Most will no doubt remember Hackett's gloriously bland covers from their college years; in all likelihood, the publisher would have seemed the primary source of all the titles under the "recommended reading" section of any given course's syllabi. It publishes many of the standard texts of the standard writers in the most standardized of academic fields. The utter disregard it displays for aesthetics – a Hackett text is immediately identifiable as such and can be spotted, if only in college cafés, from afar – is a large part of its unaffected charm; it doesn't even have a logo to match its imprint, which is rendered in un-fussy, perhaps unimaginative, italicized Helvetica. But Hackett has earned the right to proudly wear its blandness on its sleeve through the sheer, unadulterated integrity of its texts and the never less than illuminating introductions and annotations that accompany them; and, amid the "regulars" that it offers – no shortage of works by Thomas Aquinas, Aristotle, or Spinoza may be found in their catalogue –, are many unique and rare finds.

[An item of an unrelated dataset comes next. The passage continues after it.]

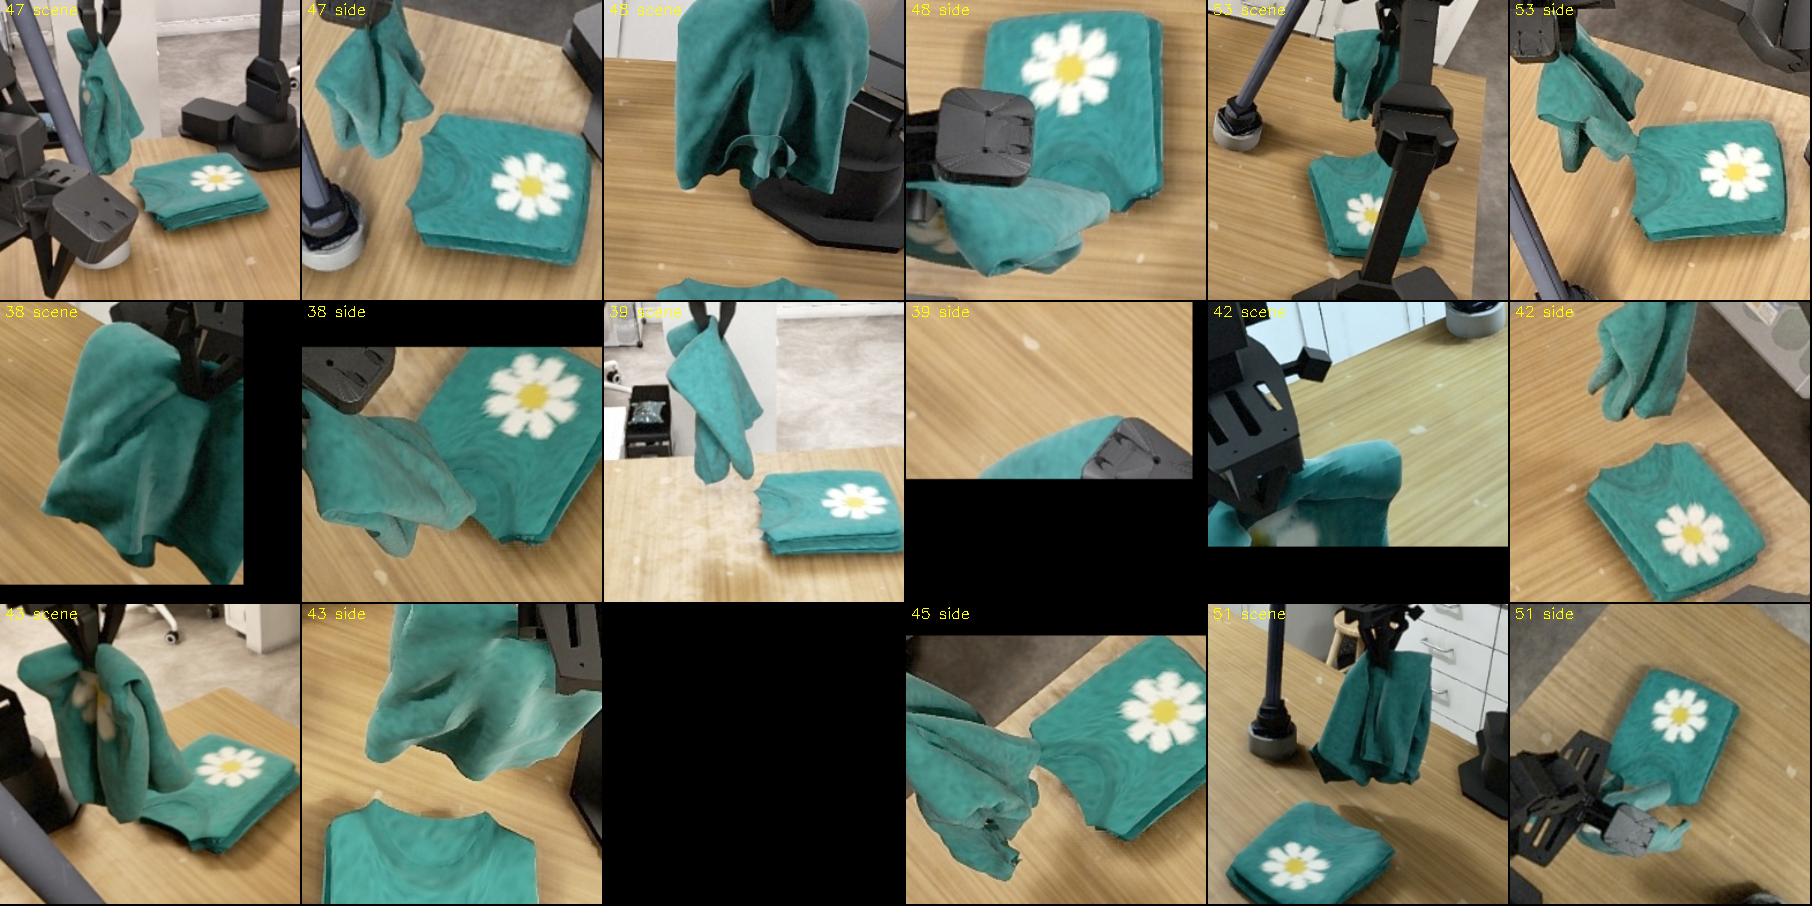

It was only upon coming across their extraordinary publication of the letters between Abelard and Heloise – published in The Letters and Other Writings, which, true to its workmanlike title, also features several of Aberlard's theological tracts and poems, as well as letters between Heloise and Peter the Venerable, a staunch defender of Abelard – that the more unexpected side of Hackett's output came to my attention. This is no doubt my favorite of their publications that I have thus far read, in no small part due to William Levitan's immensely dedicated, resourceful, and entirely brilliant introduction and notes. Surely, the letters of Abelard and Heloise are no rare find; but this edition is simply phenomenal and re-renders their letters as revelatory and profound as they were when you first read them.
The anthology Time collects a wide variety of essays and treatises on notions of time; it is closer in attitude to Hackett's textbooks than their more literary output – it has no notes and, by the very nature of its enterprise, reads as though it were intended strictly for course reading –, but the selections are just remarkable: there are many expected extracts – the first is by Proust, the last by Simone Weil – as well as what were to me numerous revelations to me, such as J.M.E. McTaggart's essay "The Unreality of Time," or Oets Kolk Bouwsma's riveting "The Mystery of Time (Or, the Man Who Didn't Know What Time Is)." It has since sent me on endeavors to discover more about several of the essays' authors, searches that would never have otherwise taken place had I not read this. The introduction by Carl Levenson and Jonathan Westphal may not yield any particularly salient revelations, but their choices are exceptional.
Sarah Schneewind's fascinating A Tale of Two Melons: Emperor and Subject in Ming China was purchased on a whim; I know little about Ming China – or Chinese history in general, I'm embarrassed to admit –, but this analysis of Ming culture and society – viewed through the variations on a telling of one story – is terrifically engaging and demands further exploration of the era. The work is inclusive, involving, and ingeniously devised; I cannot recommend it enough.
While it may seem – and, indeed, it can be – somewhat plodding work to pour through their titles in search of something novel, it yields tremendously exciting finds. I am tremendously looking forward to their publication of The Travels of Sir John Mandeville, a fascinating, occasionally bizarre, and entirely fictional travel guide that was cobbled together in the 14th century from over a thousand other travel guides; passed off as the real thing, the work became quite successful, and has since given rise to many intriguing theoretical responses. The introduction by Iain Macleod Higgins will no doubt provide further thoughtful analyses of this singularly odd publication. I always begin salivating upon news of antiquated travel guides, and for this reason I'm also awaiting quite impatiently The Mission of Friar William of Rubruck, the Flemish missionary's 13th century guide to Asia; I knew nothing of Friar William nor of his guide, and am very excited for its publication. Their entire catalogue is exciting, and is certainly worth a gander or, as the case may be, a post-collegiate return.